The two dominate domestic Satellite TV operators are DirectTV and Dish Networks. In combination they have about 33 million domestic subscribers with an estimated one-third in rural locations. Most subscribers also want Internet access, but Satellite TV operators subcontract Internet access to third parties which are generally telephone companies. Thus, when Satellite TV subscribers choose to bypass Pay TV by metaphorically “cutting-the-Satellite-cord”, they are most often discontinuing Satellite TV service and upgrading ISP service from telephone carriers. Consequently, Satellite TV operators lose the Pay TV subscriber without benefitting by keeping, and upgrading, the Internet subscriber.

Unfortunately satellite-based Internet service is often unable to compete effectively. Since geosynchronous satellites are 22,000 miles distant, the round trip to a file server on the Internet is 88,000 miles. The lengthy round trip combined with sundry routing & processing results in delays of nearly a full second which is a near-eternity in the Internet world. The inherent lag is intolerable for a number of applications such as Voice-over-IP (Skype), Internet gaming, and Virtual Private Networks.

Fortunately, terrestrial Wireless Internet Service Providers (WISPs) provide an opportunity for DirectTV and Dish Networks to meet the challenge of “cord-cutting.” Since Wireless ISPs normally utilize licensed-exempt spectrum, DirectTV and Dish can build their own WISP networks, or can acquire existing ones.

A Wireless ISP provides broadband Internet service from fixed base stations to antennas typically mounted outdoors on customer premises. Base stations connect to the Internet backbone via fiber, cable, or point-to-point microwave lengths known as “backhaul”. Much like Satellite TV companies, Wireless ISPs originated in sparsely populated rural markets where broadband Internet access from Cable operators and telephone companies was unavailable.  Presently, the WISP industry has about 2 – 3 million subscribers.

There are two reasons why WISPs are good diversification investments for Satellite TV operators. First, they enable Satellite TV companies to offer broadband Internet service under their own control. Given WISP subsidiaries, DirectTV and Dish will no longer be as reliant upon the Cable and telecom “partners” used historically. Second, use of license-exempt spectrum will enable WISP networks to roll-out quickly in response to subscribers who are discontinuing Pay TV service.

Finally, a combination of technological and regulatory advances are enabling WISPs to (1) reach more distant subscribers and (2) gradually encroach into more densely populated geographic markets.

First, FCC approval of television band white spaces increasingly enables Wireless ISPs to reach subscribers who could not be adequately served by conventional unlicensed bands.
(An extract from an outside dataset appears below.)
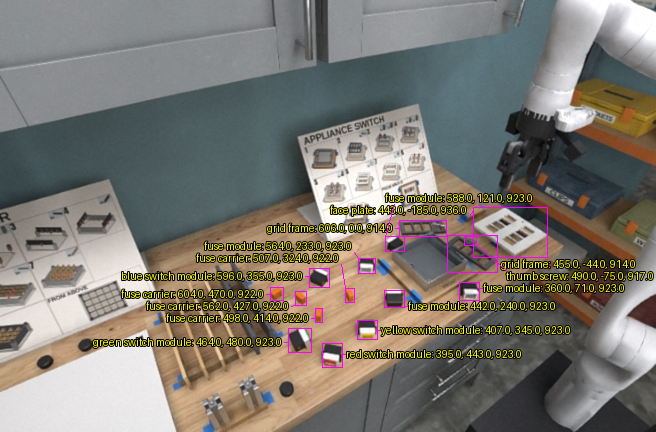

This applies to both rural and — to a lesser extent — urban markets. Second, WISP transceiver and router hardware prices are quickly declining owing to a shift in recent years toward suppliers who utilize commercial integrated circuits and open software, as opposed to the custom chips and proprietary software employed by the former leading market-share equipment vendors.

In short, DirectTV and Dish Networks may wish to consider (1) building their own Wireless ISP networks, and/or (2) acquiring existing WISPs. Additionally, both Satellite TV operators have the funds required to capitalize on the mostly (to date) latent capabilities of TV Band White Spaces for Internet access.